The manufacturing process and the tempering temperature and time adopted in the comparative example are the same as those in the embodiment 3, and the difference between the embodiment and the embodiment 3 is that the selected element proportions are different, and the specific formula is shown in table 1.

Comparative example 3

The element proportion and the manufacturing process of the comparative example are the same as those of example 3 and the manufacturing process of the comparative example 3, except that the tempering temperature adopted in the comparative example is 250 ℃, and the tempering time is 2 hours, which is specifically shown in table 1.

Comparative example 4

The element ratio of the comparative example is the same as that of example 3, and the other manufacturing processes are the same as those of example 3, except that the comparative example is not tempered, as shown in table 1.

Comparative example 5

The comparative example uses an iron-based reference material valve guide.

Comparative example 6

The comparison example uses brass reference material valve guide.

TABLE 1

The abrasion resistance tests were conducted on examples 1 to 3 and comparative examples 1 to 6 under the conditions of a temperature of 250 c, a number of revolutions of 2000rpm, a test time of 10 hours, a valve guide abrasion tester as a test apparatus, and the test results are shown in table 2 below.

TABLE 2

	Thermal conductivity W/(m.K)	Valve guide wear mm	Valve wear capacity mm	Total wear rate mm
					Example 1	42	0.013	0.005	0.018
Example 2	56	0.011	0.004	0.015
					Example 3	52	0.009	0.003	0.012
Comparative example 1	63	0.081	0.002	0.083
					Comparative example 2	52	0.020	0.006	0.026
Comparative example 3	52	0.028	0.015	0.043
					Comparative example 4	52	0.036	0.019	0.067
Comparative example 5	28	0.065	0.025	0.09
					Comparative example 6	85	0.015	0.005	0.02

From the test data, the powder metallurgy valve guide material obtained in the embodiments 1 to 3 of the invention effectively improves the thermal conductivity compared with the iron-based reference material, and shows better wear resistance under high-temperature working conditions.
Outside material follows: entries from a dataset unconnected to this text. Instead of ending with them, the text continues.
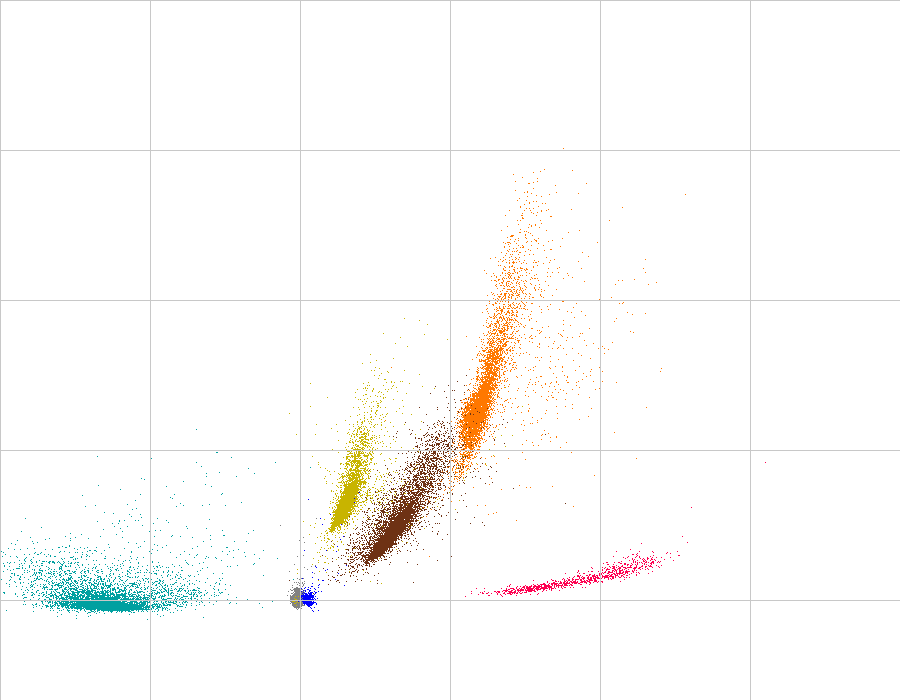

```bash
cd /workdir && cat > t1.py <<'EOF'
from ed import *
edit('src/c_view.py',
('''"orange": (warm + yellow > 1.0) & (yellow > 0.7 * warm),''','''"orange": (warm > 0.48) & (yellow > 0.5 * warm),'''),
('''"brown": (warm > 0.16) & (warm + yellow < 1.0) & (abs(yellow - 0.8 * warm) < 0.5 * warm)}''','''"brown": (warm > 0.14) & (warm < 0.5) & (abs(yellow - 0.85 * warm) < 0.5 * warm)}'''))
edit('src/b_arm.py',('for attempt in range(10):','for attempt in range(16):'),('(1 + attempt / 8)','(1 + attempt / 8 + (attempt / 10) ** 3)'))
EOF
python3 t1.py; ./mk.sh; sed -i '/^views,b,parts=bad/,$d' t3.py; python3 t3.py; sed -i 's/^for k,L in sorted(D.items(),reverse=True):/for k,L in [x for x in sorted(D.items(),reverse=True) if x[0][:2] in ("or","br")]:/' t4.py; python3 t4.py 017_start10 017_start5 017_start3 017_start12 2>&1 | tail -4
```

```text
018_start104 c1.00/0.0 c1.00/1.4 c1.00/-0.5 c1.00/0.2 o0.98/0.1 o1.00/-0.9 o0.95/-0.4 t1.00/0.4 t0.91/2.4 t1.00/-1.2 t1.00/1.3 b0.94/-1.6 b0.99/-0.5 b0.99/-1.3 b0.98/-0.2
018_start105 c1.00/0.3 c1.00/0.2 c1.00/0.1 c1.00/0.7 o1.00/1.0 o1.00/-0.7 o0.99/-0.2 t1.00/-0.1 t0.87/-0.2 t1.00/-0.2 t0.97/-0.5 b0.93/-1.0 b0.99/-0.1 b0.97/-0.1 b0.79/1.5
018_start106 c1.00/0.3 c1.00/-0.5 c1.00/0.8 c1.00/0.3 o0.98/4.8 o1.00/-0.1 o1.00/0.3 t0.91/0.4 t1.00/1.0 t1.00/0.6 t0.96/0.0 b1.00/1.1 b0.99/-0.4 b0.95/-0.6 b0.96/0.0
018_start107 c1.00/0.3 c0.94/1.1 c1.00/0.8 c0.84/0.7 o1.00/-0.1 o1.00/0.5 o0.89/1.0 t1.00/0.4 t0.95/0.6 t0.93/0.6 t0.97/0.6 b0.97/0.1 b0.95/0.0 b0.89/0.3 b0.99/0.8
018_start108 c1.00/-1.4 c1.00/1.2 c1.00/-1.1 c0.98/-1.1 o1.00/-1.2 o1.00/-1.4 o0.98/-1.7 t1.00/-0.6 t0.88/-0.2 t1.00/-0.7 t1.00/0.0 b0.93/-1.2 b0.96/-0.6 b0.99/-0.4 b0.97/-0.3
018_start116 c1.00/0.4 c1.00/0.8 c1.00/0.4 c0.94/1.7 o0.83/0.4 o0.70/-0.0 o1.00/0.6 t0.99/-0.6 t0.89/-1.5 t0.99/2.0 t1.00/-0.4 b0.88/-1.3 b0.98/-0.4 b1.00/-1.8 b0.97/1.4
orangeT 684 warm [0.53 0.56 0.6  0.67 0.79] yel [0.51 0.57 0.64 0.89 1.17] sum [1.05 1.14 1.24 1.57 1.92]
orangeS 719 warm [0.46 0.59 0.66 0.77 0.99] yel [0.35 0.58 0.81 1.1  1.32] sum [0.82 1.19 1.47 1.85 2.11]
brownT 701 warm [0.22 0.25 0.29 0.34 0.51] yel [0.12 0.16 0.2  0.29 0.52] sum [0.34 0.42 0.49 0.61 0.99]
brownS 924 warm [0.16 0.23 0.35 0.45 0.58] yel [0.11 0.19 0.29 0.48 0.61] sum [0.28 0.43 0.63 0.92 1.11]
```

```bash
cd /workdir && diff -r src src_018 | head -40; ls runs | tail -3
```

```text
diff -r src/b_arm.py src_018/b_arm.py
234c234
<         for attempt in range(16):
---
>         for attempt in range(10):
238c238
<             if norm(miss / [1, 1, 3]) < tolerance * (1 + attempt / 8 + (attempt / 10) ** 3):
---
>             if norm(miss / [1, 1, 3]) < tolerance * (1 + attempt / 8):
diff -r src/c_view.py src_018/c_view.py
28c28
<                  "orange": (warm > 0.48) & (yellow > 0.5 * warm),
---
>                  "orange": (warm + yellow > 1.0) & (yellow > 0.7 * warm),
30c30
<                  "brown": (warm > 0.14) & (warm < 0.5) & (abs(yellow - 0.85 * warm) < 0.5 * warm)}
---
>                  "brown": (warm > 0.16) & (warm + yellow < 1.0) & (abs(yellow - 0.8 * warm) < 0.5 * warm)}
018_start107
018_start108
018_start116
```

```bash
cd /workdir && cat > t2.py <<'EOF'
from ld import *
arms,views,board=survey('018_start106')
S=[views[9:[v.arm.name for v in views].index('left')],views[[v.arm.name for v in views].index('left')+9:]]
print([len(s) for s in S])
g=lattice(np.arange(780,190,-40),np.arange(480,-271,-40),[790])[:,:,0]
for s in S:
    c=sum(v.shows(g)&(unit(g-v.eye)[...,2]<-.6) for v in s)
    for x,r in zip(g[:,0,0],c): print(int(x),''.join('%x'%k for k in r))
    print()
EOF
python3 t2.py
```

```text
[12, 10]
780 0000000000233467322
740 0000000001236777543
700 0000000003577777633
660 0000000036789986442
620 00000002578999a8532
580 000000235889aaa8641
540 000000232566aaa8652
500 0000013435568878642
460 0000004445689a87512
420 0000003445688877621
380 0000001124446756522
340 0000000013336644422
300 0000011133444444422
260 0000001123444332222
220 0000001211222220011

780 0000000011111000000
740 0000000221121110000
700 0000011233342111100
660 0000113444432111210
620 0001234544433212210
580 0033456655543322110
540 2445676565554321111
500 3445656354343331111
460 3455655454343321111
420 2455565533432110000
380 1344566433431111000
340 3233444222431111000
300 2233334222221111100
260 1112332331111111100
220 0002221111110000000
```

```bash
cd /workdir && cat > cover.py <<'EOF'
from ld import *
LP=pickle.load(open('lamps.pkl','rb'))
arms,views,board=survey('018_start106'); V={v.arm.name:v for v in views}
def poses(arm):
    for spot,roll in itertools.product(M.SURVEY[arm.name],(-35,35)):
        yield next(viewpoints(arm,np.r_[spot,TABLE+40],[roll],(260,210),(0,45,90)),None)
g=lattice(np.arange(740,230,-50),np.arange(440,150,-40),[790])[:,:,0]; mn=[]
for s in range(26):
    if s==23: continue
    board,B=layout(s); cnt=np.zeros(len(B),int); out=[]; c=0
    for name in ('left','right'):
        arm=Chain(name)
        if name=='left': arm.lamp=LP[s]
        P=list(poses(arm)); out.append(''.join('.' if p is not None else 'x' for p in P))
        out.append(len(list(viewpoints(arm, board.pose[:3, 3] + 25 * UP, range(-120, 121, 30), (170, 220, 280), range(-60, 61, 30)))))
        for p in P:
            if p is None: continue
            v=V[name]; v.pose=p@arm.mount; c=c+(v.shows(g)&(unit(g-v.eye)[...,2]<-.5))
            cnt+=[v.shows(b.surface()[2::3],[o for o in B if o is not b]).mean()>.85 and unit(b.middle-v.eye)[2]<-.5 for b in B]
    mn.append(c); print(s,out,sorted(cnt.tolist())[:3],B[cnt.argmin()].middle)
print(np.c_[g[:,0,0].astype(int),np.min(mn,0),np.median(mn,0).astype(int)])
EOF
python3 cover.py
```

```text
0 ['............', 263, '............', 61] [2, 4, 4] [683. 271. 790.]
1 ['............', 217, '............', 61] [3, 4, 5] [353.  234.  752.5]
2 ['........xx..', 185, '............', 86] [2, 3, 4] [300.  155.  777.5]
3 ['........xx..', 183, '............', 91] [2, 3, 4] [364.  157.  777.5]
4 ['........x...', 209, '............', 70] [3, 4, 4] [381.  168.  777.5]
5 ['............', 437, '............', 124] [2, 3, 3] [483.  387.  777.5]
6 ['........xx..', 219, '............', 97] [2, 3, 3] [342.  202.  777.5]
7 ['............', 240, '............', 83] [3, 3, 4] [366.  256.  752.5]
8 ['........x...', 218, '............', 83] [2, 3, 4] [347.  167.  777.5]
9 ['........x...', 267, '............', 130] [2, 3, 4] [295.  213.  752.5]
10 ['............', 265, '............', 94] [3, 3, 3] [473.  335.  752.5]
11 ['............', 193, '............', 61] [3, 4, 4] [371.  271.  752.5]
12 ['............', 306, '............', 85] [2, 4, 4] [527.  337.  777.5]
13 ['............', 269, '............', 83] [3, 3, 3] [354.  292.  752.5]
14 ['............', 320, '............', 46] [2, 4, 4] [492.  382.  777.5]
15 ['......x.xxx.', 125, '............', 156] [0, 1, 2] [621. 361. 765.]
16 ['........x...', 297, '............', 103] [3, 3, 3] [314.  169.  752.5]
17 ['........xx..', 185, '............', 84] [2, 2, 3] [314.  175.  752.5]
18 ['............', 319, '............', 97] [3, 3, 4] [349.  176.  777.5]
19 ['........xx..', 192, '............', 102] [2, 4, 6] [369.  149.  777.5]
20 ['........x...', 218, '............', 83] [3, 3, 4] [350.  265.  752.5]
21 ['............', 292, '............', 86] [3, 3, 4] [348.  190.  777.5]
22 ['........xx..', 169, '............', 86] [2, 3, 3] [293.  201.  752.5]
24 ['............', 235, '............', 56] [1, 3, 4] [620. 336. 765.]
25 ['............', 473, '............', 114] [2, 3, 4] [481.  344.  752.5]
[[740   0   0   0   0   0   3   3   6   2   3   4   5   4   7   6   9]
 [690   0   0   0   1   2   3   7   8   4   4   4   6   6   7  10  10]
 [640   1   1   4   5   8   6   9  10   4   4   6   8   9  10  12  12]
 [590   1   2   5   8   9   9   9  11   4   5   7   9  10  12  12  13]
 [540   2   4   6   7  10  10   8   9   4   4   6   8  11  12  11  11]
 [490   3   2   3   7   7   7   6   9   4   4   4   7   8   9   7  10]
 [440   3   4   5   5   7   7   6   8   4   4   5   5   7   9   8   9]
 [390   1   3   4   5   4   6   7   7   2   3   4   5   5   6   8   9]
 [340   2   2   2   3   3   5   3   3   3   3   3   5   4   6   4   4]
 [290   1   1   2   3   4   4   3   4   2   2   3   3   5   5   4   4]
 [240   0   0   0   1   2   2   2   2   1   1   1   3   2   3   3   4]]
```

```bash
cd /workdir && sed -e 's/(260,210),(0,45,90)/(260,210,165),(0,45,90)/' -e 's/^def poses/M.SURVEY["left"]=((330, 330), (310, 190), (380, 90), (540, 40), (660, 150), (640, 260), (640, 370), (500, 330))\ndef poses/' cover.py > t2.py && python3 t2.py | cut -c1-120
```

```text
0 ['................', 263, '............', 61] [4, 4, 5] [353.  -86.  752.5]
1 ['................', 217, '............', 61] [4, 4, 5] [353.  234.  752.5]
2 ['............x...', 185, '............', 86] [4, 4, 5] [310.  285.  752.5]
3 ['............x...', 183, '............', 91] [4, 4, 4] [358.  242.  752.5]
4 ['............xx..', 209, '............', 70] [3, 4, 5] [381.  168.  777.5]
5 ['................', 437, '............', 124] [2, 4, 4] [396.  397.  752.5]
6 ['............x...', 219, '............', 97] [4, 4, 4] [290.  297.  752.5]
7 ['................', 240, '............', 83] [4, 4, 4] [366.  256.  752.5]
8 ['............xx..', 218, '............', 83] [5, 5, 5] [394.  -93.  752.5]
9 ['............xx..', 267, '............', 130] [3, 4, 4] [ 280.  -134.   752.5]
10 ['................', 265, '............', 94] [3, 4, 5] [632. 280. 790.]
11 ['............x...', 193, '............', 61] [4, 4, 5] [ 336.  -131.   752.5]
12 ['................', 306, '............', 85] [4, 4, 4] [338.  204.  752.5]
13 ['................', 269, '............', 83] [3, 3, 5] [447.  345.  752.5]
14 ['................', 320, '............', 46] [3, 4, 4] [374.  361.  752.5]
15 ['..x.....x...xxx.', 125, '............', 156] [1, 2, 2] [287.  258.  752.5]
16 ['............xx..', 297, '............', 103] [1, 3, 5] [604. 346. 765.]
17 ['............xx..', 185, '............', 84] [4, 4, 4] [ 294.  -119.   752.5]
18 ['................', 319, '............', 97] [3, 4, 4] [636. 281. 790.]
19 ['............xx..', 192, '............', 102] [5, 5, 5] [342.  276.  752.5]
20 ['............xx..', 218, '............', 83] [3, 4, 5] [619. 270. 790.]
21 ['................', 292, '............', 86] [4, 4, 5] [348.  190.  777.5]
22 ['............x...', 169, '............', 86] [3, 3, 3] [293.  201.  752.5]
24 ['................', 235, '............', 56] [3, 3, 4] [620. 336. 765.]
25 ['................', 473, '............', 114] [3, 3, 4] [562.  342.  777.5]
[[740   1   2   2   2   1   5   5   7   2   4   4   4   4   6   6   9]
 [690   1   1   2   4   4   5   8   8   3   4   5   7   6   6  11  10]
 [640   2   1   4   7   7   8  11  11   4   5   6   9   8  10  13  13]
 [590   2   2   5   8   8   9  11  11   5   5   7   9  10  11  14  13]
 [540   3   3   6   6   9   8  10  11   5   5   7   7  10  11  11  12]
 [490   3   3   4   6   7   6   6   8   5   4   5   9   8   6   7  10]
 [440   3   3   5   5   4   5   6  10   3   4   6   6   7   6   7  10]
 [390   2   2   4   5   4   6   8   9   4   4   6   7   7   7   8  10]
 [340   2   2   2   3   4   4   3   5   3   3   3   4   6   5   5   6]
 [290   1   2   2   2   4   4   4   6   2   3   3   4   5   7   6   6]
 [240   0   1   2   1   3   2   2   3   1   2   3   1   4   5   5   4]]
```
From comparative example 1, it is clear that Cu plays an important role in high temperature wear. It is understood from example 3 and comparative examples 1 and 2 that the copper component and the alloy strengthening hard phase containing Cr and W act synergistically to improve the high-temperature wear resistance, and it is understood from example 3 and comparative examples 3 and 4 that the importance of the preferable tempering process is important. Compared with the existing iron-based material conduit, the heat conductivity and the wear resistance are both obviously improved. Compared with a copper guide pipe, the metallographic structure shown in fig. 1 shows that the high-copper component has high heat conductivity, the high-temperature wear environment is improved, the matrix structure and the wear-resistant phase ensure better wear resistance, the requirements of engines with strict requirements such as turbocharging, lean combustion and direct injection in a cylinder can be met, and the natural gas engine is applicable to natural gas engines with worse working conditions.

It will be evident to those skilled in the art that the invention is not limited to the details of the foregoing illustrative embodiments, and that the present invention may be embodied in other specific forms without departing from the spirit or essential attributes thereof. The present embodiments are therefore to be considered in all respects as illustrative and not restrictive, the scope of the invention being indicated by the appended claims rather than by the foregoing description, and all changes which come within the meaning and range of equivalency of the claims are therefore intended to be embraced therein. Any reference sign in a claim should not be construed as limiting the claim concerned.

Furthermore, it should be understood that although the present description refers to embodiments, not every embodiment may contain only a single embodiment, and such description is for clarity only, and those skilled in the art should integrate the description, and the embodiments may be combined as appropriate to form other embodiments understood by those skilled in the art.